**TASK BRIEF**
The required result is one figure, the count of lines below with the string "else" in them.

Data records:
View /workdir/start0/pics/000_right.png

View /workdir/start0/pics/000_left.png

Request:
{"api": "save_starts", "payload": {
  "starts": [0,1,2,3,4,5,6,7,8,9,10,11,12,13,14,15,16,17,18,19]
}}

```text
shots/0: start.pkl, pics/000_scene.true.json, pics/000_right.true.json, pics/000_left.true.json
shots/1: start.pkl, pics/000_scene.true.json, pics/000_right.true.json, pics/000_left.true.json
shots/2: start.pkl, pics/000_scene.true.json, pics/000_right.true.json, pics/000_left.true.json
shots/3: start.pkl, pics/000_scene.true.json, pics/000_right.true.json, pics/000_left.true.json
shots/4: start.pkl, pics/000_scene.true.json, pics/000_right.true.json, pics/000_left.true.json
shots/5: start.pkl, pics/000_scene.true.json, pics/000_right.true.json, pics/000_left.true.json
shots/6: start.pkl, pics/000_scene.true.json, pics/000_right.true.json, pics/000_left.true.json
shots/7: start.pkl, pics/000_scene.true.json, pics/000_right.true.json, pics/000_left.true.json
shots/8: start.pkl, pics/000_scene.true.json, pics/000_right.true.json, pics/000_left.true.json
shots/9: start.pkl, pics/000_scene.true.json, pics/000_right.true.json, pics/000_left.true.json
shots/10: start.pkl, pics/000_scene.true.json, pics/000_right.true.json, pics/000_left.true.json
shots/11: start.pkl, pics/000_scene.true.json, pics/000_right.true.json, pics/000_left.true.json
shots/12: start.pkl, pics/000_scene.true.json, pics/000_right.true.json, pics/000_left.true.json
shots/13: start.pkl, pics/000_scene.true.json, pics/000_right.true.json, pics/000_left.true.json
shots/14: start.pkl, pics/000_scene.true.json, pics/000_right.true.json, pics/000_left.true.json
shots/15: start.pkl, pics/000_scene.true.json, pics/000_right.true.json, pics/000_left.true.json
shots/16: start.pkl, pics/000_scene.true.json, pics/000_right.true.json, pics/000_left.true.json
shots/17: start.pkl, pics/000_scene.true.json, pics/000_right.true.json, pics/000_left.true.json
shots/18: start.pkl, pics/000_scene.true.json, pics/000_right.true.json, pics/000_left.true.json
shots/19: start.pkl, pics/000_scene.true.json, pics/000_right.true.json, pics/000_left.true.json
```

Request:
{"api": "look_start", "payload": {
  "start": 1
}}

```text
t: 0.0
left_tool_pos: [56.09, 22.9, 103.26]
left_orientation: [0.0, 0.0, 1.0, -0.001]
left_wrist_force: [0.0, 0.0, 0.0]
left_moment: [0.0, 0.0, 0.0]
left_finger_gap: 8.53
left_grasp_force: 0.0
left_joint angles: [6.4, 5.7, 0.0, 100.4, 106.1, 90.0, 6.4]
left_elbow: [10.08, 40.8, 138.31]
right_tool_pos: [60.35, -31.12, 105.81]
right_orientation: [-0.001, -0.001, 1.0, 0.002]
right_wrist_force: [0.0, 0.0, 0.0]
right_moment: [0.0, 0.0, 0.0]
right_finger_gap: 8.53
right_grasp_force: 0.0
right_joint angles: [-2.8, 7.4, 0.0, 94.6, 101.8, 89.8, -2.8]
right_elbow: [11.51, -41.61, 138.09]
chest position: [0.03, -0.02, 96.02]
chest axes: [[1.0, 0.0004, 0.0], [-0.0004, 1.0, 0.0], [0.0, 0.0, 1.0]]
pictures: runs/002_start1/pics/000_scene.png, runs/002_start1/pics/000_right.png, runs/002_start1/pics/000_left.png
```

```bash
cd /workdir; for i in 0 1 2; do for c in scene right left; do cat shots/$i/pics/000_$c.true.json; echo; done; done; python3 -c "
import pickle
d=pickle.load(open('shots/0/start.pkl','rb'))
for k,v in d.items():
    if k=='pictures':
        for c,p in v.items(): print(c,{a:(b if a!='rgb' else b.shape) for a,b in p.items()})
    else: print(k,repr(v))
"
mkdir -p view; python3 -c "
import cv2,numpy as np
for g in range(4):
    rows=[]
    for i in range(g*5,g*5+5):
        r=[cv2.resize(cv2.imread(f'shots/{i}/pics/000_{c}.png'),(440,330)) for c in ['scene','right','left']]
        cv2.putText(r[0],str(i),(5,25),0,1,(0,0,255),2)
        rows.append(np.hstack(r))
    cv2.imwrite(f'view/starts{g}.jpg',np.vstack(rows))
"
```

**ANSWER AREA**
2